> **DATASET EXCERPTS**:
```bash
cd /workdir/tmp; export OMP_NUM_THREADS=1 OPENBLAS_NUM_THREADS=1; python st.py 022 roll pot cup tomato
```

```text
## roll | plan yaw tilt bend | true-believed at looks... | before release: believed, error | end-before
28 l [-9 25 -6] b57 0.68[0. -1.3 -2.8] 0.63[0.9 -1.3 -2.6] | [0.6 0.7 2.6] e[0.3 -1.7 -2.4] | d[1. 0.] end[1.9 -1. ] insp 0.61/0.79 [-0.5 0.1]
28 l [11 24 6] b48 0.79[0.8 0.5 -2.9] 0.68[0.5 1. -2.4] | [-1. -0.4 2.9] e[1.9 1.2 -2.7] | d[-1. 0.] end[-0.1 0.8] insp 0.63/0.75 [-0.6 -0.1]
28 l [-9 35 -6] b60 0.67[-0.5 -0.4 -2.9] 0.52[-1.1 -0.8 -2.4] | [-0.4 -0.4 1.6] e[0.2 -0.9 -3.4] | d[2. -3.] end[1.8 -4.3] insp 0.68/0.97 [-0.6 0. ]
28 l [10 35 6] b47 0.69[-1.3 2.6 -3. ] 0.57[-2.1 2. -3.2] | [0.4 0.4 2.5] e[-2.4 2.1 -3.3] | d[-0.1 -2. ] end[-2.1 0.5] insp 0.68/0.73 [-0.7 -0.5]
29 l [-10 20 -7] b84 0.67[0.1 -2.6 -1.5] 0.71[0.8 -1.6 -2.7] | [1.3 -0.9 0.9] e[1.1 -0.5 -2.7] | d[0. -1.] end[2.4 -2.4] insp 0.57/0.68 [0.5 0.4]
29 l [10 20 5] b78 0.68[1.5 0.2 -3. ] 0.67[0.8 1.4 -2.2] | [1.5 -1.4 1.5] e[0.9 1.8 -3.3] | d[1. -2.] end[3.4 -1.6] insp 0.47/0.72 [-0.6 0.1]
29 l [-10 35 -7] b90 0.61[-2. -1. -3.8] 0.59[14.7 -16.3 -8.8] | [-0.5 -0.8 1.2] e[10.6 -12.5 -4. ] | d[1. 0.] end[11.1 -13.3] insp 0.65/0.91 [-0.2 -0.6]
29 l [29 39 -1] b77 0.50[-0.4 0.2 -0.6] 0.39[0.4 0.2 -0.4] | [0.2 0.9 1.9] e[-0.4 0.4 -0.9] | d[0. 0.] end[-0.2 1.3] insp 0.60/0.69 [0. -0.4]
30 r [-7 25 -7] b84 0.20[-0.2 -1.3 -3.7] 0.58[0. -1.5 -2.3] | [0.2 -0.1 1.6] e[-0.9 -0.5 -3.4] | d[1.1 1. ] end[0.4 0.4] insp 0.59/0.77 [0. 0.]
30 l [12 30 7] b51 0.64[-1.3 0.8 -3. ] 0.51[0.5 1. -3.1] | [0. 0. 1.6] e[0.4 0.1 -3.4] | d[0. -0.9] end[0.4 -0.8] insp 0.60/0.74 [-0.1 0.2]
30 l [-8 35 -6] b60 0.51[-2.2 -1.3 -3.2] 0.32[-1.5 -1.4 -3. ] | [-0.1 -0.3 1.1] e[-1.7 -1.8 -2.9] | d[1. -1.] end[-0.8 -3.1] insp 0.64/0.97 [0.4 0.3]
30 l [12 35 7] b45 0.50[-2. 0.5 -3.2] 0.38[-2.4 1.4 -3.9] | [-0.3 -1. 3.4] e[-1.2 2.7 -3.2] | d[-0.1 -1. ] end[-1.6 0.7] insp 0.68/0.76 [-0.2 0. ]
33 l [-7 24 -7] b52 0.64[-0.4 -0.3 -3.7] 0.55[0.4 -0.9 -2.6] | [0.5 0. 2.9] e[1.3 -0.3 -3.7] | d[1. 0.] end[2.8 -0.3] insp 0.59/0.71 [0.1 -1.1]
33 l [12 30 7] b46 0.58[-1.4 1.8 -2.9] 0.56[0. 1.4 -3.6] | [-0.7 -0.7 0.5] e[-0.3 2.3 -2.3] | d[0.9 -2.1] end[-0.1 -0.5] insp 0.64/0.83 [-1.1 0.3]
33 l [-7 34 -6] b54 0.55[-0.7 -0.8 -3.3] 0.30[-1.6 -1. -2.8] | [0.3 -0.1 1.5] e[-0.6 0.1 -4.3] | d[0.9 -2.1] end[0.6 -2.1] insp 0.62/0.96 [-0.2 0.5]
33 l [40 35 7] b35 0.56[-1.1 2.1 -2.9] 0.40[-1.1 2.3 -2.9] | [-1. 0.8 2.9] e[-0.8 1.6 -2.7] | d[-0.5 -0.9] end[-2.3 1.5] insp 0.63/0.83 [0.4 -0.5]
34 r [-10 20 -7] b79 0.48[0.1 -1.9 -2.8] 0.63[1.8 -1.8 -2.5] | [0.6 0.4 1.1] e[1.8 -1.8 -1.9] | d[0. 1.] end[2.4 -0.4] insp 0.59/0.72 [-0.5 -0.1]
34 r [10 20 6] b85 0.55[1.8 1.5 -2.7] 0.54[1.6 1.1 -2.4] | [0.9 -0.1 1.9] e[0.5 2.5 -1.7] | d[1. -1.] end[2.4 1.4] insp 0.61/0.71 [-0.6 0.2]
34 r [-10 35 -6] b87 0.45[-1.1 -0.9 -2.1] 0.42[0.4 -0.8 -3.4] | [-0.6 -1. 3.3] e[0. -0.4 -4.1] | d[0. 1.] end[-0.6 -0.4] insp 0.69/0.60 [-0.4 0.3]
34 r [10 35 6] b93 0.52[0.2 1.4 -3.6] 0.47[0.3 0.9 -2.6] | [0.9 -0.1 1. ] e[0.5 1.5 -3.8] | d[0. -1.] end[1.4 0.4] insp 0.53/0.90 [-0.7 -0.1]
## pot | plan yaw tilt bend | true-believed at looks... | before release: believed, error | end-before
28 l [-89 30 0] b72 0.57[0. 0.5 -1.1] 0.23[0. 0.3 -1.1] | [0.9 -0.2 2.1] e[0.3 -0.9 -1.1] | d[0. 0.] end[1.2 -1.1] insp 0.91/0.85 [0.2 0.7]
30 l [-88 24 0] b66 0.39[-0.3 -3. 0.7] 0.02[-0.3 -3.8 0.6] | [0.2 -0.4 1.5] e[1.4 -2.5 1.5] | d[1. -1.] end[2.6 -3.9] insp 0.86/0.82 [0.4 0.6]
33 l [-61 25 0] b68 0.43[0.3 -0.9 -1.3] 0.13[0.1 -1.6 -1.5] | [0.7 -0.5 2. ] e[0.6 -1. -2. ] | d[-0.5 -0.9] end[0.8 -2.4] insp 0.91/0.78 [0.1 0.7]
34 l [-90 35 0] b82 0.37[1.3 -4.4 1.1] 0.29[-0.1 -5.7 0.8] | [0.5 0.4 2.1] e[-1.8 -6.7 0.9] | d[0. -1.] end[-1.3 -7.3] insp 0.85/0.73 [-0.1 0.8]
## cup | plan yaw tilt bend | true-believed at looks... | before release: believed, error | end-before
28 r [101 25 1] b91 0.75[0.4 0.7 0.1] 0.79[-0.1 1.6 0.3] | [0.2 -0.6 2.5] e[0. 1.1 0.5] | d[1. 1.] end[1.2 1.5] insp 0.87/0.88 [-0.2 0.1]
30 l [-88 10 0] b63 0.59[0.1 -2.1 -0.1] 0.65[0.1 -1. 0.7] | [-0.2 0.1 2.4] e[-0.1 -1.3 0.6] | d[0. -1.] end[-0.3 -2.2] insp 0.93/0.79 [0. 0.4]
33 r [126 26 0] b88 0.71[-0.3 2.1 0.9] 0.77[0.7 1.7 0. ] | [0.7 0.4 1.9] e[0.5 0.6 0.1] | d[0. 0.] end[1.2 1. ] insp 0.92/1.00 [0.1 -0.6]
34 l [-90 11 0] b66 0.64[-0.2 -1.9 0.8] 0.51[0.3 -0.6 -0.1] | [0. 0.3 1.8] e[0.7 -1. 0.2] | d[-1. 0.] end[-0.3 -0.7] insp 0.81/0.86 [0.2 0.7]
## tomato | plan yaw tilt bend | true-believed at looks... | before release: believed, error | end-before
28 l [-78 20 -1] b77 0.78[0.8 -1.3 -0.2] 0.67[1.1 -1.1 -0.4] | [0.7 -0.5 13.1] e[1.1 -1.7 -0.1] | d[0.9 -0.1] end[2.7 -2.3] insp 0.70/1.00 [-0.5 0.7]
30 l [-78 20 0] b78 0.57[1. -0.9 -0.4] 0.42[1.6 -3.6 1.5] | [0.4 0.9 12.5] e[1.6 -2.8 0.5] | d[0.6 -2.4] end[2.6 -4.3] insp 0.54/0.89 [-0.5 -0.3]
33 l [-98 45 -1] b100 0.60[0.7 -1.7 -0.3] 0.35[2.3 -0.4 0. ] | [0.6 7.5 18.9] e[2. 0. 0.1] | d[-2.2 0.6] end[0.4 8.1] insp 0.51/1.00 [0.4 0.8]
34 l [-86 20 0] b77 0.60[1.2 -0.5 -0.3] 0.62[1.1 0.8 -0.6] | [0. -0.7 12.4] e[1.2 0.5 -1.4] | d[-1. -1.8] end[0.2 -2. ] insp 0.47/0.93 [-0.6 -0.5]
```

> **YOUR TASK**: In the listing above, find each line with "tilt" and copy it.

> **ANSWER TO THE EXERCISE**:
## roll | plan yaw tilt bend | true-believed at looks... | before release: believed, error | end-before
## pot | plan yaw tilt bend | true-believed at looks... | before release: believed, error | end-before
## cup | plan yaw tilt bend | true-believed at looks... | before release: believed, error | end-before
## tomato | plan yaw tilt bend | true-believed at looks... | before release: believed, error | end-before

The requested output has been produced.